Je juge sur les quatre premiers tomes.
En regardant avec attention les critiques sur ce manga, je m'aperçois qu'il semble ne pas y avoir de demi-mesure : on aime, ou on déteste.
Moi je suis plutôt dans le "j'aime", mais pourtant il faut reconnaître un certain nombre de défauts à ce manga.
Commençons par le graphisme : on appréciera tout d'abord un trait fin, pas franchement original mais plaisant, qui rappelle un peu un Takeshi Obata, mais en moins singulier, c'est-à-dire qu'on ne voit pas vraiment la patte du dessinateur. Cependant, les dessins sont très bien maîtrisés et rendent le manga plaisant à lire -mention spéciale pour les très belles scènes nées de l'imagination délirante des buveurs de vin.
Le scénario, quant à lui, est original, bien que franchement élitiste et péremptoire : à la mort de son père, oenologue réputé, son fils doit pour toucher son héritage retrouver les vins que le père a associé au biblique, les 12 apôtres et le Christ, LE vin parfait, les Gouttes de Dieu. Bon alors ça fait un peu quête du Graal tout ça, mais ça donne une certaine puissance au scénario, une ligne à suivre ; de plus, c'est encore le meilleur moyen pour apprendre à connaître le vin en même temps que le héros novice prodige.
Car ce manga a une vocation didactique : je ne sais pas ce qu'il en est pour les amateurs, mais personnellement je n'y connais rien. D'ailleurs, je n'aime même pas le vin. Mais il est sans doute plus agréable d'apprendre en lisant un bouquin avec une histoire et des illustrations -bah oui, même quand on est grand ça aide !- que d'écouter son grand-père endormant tenter sans succès de vous convertir aux grands crus. Du même coup, un sujet dont je suis a priori à mille lieux de m'intéresser a éveillé ma curiosité : et si je me mettais au vin (bizarre dit comme ça) ? Est-ce vraiment si riche, et pas horriblement dégueulasse comme à chaque fois que j'ai goûté ? Cela évoque-t-il tant de saveurs différentes ?

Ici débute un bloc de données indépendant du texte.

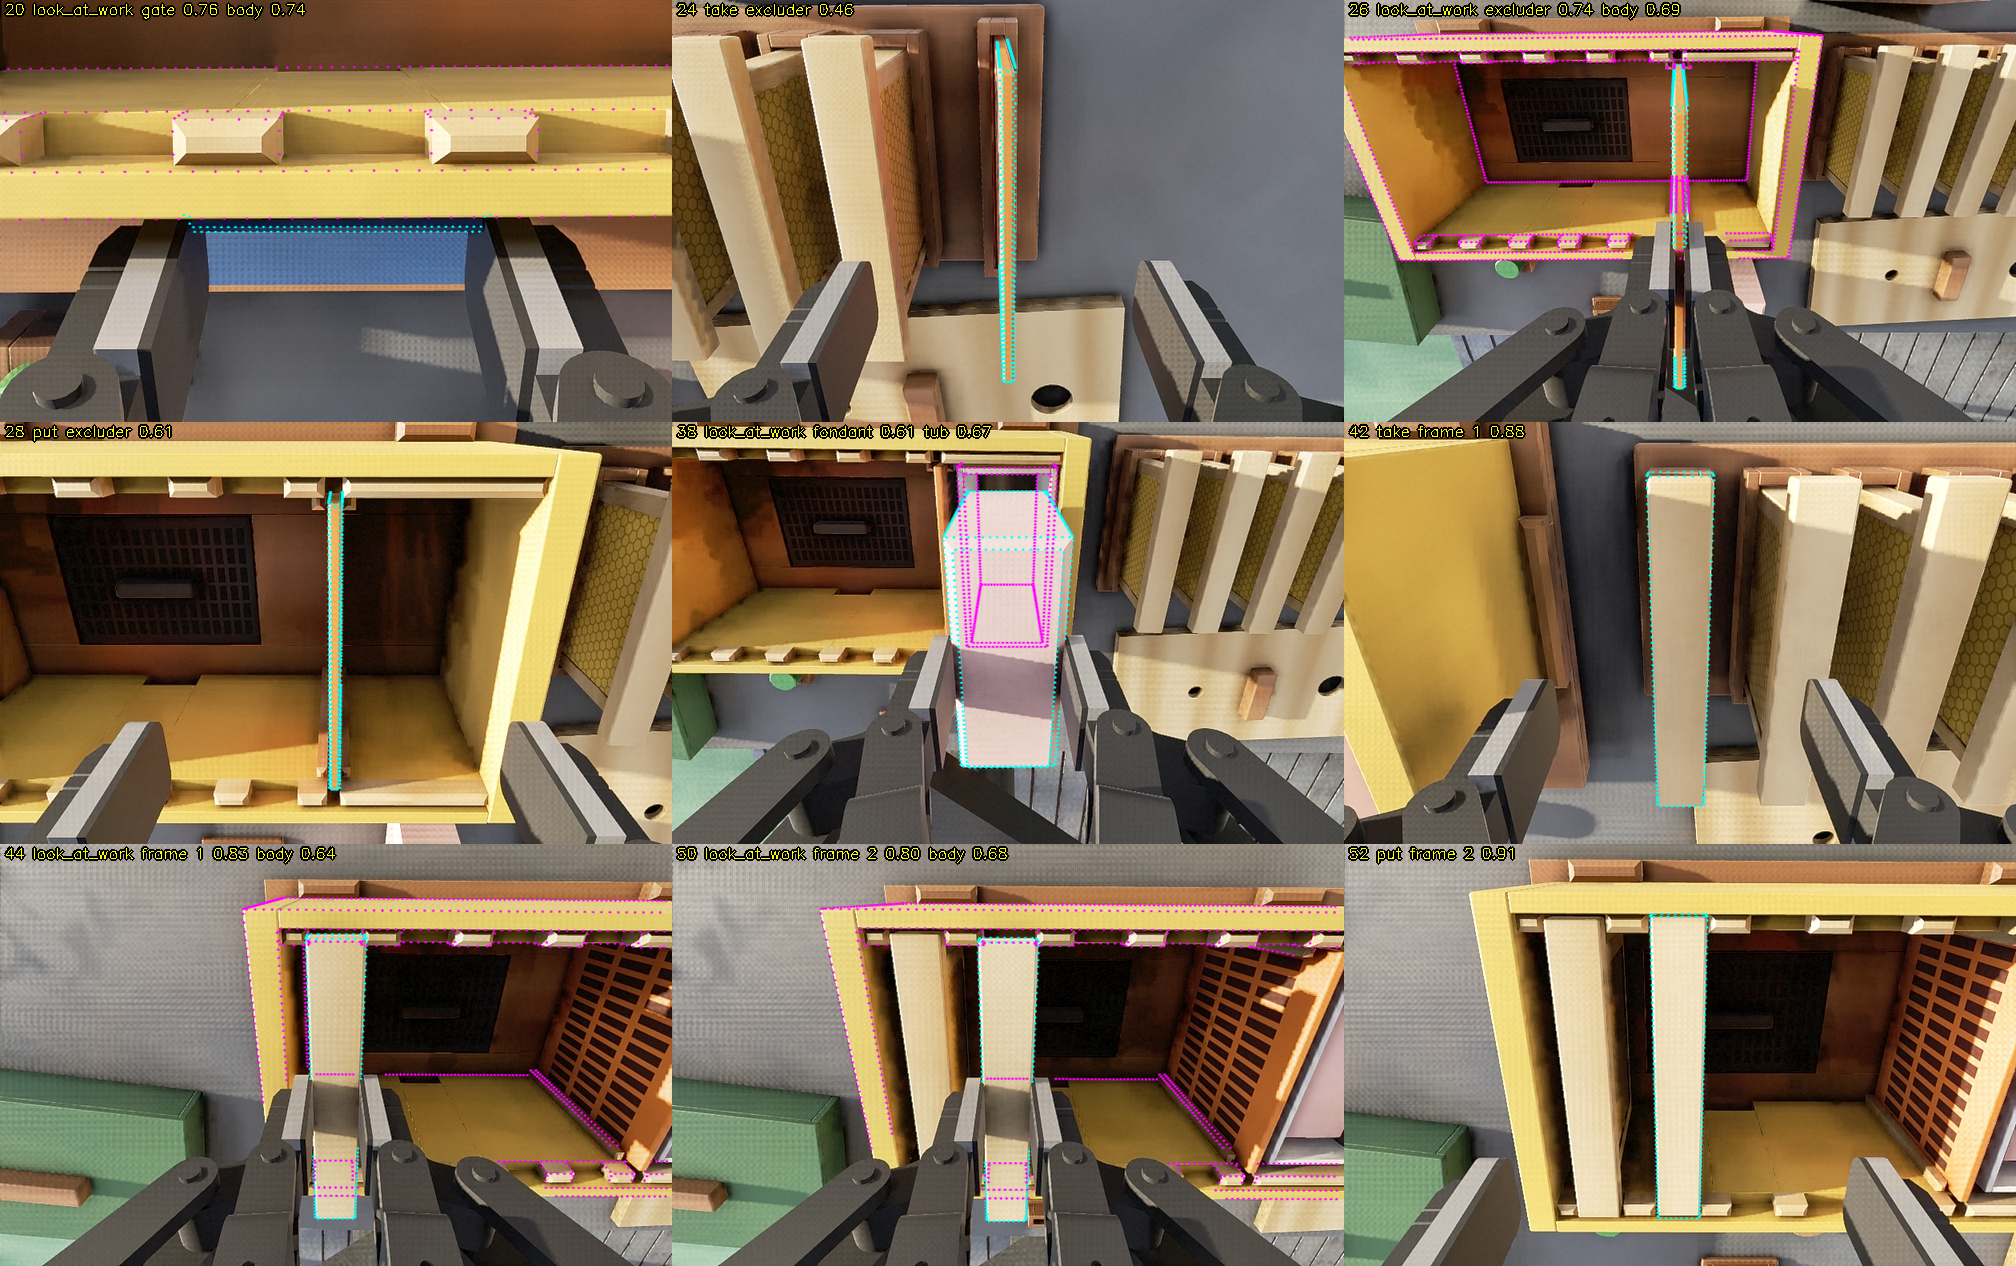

Parce que dans ce manga élevant glorieusement le vin en le comparant à, entre autres, la vie, la religion, la magie, le monde et gnagnagna, on est obligé d'avoir envie de se faire son propre avis, même si ces comparaisons semblent totalement abusives. "Ouiii, en buvant ce château Mont-Perat [j'ai même retenu des noms vous voyez], j'ai vu un carnaval, un bal masqué italien évoquant le mystère, le fruité, l'élégance et le faste." "Ouiii, en buvant ceci, j'ai vu un tableau, évoquant le traditionnel lien à la terre, la force paysanne, une grande oeuvre de Machin-Chose, parce que le vin est une oeuvre d'art." Réaction : ouais ouais, c'est ça. C'est amusant mais crédible, c'est une autre histoire. Ainsi, le manga se veut élogieux à l'extrême, et est un peu décrédibilisé par ces images grandiloquentes.
Cela ne nuit pas cependant à sa richesse, et à sa grande portée instructive, qui a permis un regain d'intérêt pour le vin. J'ai appris énormément de choses, et si parfois le manga se perd dans des descriptions trop longues et méticuleuses, il est toujours intéressant de comprendre pourquoi les meilleurs chablis ne vont pas avec les huîtres (mais si, je vous jure). Le tour de force de ce manga est donc de rendre intéressantes des choses très pointues en les rendant accessibles au plus grand nombre, et en embarquant le lecteur - car j'ai été personnellement absorbée et j'ai très vite eu envie de connaître la suite.
Pourtant, au bout de quatre tomes, l'histoire n'a pas autant avancé qu'on pourrait le penser, et à ce que j'ai vu, elle avance très lentement par la suite : que faut-il donc privilégier ? La distraction, l'éducation, la trame principale ? Je suppose donc que la faiblesse du manga est de ne pas savoir choisir ; mais pour en être sûre, il va falloir que je lise la suite.